His right arm was screaming in protest, the sword feeling ten pounds heavier with every swing. He blocked a strike with the flat of his blade, the shock jarring his teeth and rattling all the way up to his shoulder before thrusting the tip deep into the serpent's open, hissing mouth.
A third he caught on a desperate backpedal, slicing blindly across its neck as it snapped at his heel.
But these explosive bursts were draining Henry's reserves at an unsustainable rate. As the raw haze of adrenaline finally began to thin, the reality of his physical condition began to assert itself. His peripheral vision began to strobe and tunnel, the cavern's dim, bioluminescent edges bleeding into blackness.
With every sluggish step he took, he could feel something deep beneath his breastplate actively grinding together a wet, unnatural shifting of bruised or splintered bone that sent white-hot spikes of electricity radiating directly into his spine.
The simple act of expanding his chest to draw in oxygen had become a grind. He couldn't manage anything more than shallow, rapid-fire gasps, and even those felt exactly like inhaling a handful of glass.
At this point, Henry's throat was so thick with blood he didn't think he could even force himself to speak to trigger the system restart.
There were just two cobras left. He was going to see it through to the end, no matter what that meant.
He tried to cut a sharp angle to distance himself, but his body finally betrayed him.
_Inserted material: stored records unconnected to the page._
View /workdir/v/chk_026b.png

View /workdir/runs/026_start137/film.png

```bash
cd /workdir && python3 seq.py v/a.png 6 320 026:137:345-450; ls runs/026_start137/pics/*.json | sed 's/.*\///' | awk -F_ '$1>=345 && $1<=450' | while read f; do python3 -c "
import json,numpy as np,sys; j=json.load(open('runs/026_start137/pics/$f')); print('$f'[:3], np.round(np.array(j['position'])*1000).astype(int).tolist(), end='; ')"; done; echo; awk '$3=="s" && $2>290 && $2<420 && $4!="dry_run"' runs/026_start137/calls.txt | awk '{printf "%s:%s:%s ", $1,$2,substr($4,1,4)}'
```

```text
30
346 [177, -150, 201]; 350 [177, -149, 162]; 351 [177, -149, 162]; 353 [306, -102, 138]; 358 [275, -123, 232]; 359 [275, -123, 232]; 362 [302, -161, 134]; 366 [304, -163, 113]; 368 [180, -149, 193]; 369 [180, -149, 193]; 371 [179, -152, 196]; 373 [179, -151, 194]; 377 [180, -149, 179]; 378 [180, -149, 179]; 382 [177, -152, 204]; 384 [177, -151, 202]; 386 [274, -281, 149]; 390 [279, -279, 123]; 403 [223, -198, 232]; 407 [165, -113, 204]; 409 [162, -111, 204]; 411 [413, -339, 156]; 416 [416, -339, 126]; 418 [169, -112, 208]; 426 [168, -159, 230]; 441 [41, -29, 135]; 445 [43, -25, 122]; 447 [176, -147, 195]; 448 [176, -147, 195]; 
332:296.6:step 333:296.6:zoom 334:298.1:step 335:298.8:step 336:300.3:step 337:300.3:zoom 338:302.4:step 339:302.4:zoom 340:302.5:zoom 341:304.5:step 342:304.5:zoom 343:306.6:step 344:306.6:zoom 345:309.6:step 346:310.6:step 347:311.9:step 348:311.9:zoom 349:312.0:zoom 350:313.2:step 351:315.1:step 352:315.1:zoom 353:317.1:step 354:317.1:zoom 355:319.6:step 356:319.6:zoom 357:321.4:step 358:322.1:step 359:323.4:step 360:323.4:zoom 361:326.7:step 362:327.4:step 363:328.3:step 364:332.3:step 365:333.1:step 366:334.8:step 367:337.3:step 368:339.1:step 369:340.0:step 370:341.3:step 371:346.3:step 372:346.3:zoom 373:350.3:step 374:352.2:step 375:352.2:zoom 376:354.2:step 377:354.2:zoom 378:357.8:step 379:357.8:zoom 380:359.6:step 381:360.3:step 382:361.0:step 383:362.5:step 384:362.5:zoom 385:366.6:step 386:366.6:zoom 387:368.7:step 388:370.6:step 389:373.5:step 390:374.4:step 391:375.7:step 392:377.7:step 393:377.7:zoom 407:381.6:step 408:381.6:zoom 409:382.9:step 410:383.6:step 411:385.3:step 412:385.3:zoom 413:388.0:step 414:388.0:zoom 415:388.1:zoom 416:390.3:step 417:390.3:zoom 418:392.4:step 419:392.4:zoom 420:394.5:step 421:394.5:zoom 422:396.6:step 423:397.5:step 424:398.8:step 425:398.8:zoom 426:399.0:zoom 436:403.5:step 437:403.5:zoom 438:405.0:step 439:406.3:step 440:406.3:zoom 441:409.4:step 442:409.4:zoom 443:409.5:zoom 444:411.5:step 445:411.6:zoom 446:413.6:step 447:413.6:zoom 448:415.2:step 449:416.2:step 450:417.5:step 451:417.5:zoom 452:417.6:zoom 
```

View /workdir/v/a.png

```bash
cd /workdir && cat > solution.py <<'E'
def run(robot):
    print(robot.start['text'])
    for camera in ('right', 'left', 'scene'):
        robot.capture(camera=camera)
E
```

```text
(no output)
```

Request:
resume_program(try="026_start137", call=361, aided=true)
The ruined center of gravity from his dead left arm, the absolute lack of oxygen, and the suffocating exhaustion all peaked at once. His boot slipped on a patch of wet stone.
Henry crashed hard onto his back.
He couldn't get up. His muscles completely refused to fire. He just lay there as the final two cobras violently converged on him. They reared back simultaneously and lunged, one snapping its jaws directly toward his face, the other aiming a lethal bite squarely at his exposed torso.
Despite the imminent, inescapable danger, the panic vanished.
All thought ceased. The cavern fell dead silent. He didn't think about his broken arm, his crushed ribs, or his failing lungs. He just moved.
Lying flat on his back, Henry perfectly shifted his hips. He launched his right boot upward in a perfectly timed kick, slamming his heel directly into the underside of the jaw of the cobra diving for his torso, violently redirecting its bite.
In the exact same millisecond, he smoothly brought his right arm up, sweeping his sword in a flawless, horizontal arc that cleanly decapitated the cobra diving for his face.
The kicked cobra writhed on the stone floor, its jaw shattered, hissing in pain.
Henry gave it no time to recover. Still lying on his back, he gripped his sword, wound his arm back, and threw his sword like a throwing knife. It spun through the air and buried itself perfectly between the thrashing serpent's eyes.
The final cobra dissolved into blue light.
Henry didn't see it fade. The exact second the sword left his hand, the last thread holding his consciousness together snapped, and the cavern went completely black.